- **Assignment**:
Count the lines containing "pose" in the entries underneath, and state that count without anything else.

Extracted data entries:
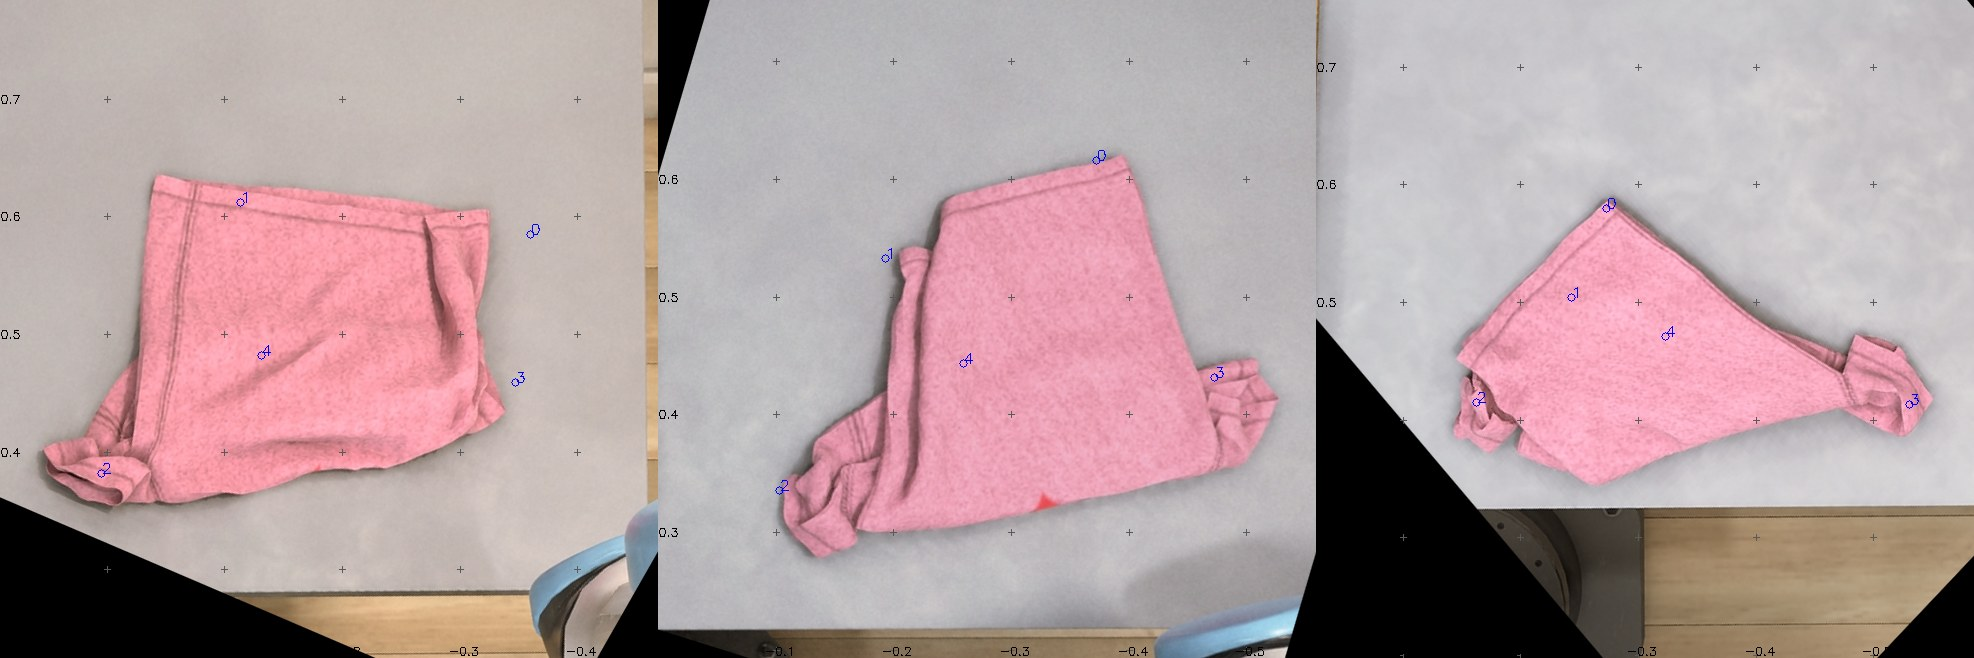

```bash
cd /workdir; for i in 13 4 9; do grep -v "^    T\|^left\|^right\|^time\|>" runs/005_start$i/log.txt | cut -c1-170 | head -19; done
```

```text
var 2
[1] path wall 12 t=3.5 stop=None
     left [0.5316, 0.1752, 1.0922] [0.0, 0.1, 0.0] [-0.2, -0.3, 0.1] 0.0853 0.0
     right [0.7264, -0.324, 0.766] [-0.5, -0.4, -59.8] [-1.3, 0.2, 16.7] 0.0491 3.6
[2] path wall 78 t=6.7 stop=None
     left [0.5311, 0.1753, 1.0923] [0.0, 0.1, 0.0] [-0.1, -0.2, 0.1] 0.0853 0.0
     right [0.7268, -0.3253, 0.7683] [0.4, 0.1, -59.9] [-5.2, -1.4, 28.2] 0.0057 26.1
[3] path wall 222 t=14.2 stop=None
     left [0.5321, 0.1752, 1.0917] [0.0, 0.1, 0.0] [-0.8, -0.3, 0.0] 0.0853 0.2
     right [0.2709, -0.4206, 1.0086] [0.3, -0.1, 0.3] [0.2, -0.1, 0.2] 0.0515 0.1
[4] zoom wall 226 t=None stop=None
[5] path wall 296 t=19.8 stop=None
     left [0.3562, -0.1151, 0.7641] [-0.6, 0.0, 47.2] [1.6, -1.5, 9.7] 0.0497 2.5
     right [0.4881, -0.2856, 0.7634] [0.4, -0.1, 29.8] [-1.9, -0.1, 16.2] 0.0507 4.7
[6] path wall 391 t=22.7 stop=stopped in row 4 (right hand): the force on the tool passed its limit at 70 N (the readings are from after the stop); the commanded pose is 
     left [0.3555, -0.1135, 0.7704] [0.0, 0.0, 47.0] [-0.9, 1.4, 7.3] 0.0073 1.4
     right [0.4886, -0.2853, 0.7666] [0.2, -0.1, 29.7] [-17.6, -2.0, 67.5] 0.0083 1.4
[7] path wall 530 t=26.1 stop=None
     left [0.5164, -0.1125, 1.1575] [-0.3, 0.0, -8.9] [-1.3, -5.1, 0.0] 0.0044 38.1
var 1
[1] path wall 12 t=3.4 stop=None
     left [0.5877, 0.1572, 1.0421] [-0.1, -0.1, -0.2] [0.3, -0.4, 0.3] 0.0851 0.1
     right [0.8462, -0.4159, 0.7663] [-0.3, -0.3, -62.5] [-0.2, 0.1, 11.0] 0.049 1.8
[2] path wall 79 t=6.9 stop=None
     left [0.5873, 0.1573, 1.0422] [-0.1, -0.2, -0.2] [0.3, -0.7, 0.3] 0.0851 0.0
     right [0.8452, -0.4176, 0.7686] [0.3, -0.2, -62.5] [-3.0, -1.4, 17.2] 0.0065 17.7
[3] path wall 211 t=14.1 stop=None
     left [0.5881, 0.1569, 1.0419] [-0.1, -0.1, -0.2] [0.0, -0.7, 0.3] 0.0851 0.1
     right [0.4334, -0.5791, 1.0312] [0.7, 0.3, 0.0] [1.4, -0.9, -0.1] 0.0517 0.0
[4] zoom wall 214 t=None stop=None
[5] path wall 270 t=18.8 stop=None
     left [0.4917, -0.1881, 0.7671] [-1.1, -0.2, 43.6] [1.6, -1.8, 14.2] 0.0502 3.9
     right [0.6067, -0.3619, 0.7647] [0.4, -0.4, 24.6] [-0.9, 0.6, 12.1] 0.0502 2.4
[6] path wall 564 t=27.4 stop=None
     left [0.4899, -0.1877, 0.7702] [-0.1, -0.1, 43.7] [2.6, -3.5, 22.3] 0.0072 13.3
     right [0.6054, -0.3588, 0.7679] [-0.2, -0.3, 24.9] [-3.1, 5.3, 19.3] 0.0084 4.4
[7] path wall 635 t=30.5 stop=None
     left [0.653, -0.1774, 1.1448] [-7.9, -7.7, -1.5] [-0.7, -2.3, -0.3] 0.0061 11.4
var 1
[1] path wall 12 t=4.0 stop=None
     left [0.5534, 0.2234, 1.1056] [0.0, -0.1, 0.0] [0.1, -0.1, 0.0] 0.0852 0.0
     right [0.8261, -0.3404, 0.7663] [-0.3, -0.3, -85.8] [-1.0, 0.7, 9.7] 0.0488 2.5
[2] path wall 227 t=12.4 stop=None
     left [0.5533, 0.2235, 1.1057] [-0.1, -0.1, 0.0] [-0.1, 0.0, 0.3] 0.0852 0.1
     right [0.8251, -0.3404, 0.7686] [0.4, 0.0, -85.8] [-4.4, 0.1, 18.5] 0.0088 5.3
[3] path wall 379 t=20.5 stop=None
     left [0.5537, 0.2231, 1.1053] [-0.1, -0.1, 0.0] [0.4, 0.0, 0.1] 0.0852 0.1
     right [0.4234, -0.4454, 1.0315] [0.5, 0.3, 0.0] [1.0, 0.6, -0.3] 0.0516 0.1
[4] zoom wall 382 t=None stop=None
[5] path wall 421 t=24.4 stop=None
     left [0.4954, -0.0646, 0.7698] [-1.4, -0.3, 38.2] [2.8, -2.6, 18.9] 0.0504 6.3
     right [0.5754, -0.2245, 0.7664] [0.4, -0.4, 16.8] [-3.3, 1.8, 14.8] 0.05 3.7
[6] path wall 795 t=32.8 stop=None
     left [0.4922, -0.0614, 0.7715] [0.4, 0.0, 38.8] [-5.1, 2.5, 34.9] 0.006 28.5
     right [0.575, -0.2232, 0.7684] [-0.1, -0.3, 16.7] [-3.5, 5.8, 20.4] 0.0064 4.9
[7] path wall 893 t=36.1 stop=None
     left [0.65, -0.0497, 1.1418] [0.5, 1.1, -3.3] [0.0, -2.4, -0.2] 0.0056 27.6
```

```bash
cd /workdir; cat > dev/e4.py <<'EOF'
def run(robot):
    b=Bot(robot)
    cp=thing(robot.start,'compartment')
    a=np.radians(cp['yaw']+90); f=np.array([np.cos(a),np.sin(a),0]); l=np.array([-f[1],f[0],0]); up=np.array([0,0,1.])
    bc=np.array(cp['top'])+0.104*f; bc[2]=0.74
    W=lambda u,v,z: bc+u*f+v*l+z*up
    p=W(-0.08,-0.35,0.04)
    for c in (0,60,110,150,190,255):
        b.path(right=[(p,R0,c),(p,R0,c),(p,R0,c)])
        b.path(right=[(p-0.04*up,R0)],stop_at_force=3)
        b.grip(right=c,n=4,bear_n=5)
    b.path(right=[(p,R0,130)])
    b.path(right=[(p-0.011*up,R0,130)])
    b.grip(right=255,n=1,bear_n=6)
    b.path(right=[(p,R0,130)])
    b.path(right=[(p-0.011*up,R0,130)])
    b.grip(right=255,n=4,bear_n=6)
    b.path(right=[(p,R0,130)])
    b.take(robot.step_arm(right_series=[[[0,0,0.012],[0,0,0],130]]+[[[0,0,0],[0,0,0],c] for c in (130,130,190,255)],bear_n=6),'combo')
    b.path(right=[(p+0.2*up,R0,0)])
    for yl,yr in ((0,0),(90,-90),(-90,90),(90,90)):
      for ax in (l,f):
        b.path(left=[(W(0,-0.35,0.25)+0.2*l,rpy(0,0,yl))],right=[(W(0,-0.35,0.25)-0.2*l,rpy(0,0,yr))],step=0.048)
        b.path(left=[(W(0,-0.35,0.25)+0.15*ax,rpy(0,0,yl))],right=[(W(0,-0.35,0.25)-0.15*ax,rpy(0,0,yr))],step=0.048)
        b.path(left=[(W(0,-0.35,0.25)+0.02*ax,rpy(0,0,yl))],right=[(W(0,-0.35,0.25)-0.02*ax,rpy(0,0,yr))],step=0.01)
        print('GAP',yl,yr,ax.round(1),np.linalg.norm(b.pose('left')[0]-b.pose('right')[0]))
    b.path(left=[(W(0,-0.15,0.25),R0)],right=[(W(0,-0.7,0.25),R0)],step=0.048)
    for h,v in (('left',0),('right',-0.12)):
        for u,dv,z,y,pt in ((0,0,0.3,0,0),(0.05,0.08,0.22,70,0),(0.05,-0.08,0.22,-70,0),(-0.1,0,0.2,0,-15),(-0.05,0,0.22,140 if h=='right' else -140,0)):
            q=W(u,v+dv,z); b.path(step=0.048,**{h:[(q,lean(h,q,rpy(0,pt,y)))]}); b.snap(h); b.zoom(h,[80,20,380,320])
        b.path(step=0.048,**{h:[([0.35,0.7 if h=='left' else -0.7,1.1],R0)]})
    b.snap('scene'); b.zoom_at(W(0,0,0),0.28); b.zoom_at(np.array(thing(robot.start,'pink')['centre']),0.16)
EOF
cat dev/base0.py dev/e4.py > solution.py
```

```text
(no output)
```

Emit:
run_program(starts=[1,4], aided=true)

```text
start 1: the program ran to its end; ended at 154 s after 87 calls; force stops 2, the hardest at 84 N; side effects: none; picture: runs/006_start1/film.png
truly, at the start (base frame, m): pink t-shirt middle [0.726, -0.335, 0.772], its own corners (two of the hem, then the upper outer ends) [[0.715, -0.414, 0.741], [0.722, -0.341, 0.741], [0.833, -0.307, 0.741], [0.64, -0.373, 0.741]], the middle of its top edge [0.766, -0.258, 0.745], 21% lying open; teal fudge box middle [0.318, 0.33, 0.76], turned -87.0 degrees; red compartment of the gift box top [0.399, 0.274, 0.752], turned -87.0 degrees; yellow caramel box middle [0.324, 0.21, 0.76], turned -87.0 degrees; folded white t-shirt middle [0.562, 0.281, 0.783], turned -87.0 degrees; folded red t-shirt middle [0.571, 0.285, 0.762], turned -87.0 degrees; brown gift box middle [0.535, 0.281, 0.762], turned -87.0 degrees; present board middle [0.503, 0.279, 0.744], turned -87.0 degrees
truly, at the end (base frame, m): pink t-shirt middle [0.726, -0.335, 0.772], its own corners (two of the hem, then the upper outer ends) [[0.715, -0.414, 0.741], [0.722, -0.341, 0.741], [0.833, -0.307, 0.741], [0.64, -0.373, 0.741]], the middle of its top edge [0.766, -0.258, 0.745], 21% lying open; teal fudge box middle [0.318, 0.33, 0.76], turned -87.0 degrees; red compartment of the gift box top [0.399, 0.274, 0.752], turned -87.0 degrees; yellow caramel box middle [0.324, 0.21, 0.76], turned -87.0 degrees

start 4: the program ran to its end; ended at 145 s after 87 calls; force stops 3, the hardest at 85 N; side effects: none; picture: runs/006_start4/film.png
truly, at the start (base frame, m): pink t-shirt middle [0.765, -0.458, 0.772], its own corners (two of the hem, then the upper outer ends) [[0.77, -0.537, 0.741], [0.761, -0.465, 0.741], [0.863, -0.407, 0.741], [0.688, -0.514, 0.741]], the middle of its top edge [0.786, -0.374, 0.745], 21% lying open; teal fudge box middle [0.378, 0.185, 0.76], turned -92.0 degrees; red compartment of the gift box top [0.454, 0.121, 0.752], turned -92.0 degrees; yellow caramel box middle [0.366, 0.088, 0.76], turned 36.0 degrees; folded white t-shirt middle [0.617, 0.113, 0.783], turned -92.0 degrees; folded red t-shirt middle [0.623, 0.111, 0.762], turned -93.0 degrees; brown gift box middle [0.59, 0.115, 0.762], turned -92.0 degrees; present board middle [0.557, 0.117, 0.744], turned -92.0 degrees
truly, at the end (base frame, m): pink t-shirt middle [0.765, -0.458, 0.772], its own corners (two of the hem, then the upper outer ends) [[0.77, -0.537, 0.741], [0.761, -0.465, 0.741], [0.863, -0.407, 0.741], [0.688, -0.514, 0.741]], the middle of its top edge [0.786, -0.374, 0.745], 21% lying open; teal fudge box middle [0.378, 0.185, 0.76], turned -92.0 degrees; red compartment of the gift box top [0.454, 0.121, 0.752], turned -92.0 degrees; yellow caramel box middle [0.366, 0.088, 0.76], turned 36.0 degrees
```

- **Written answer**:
2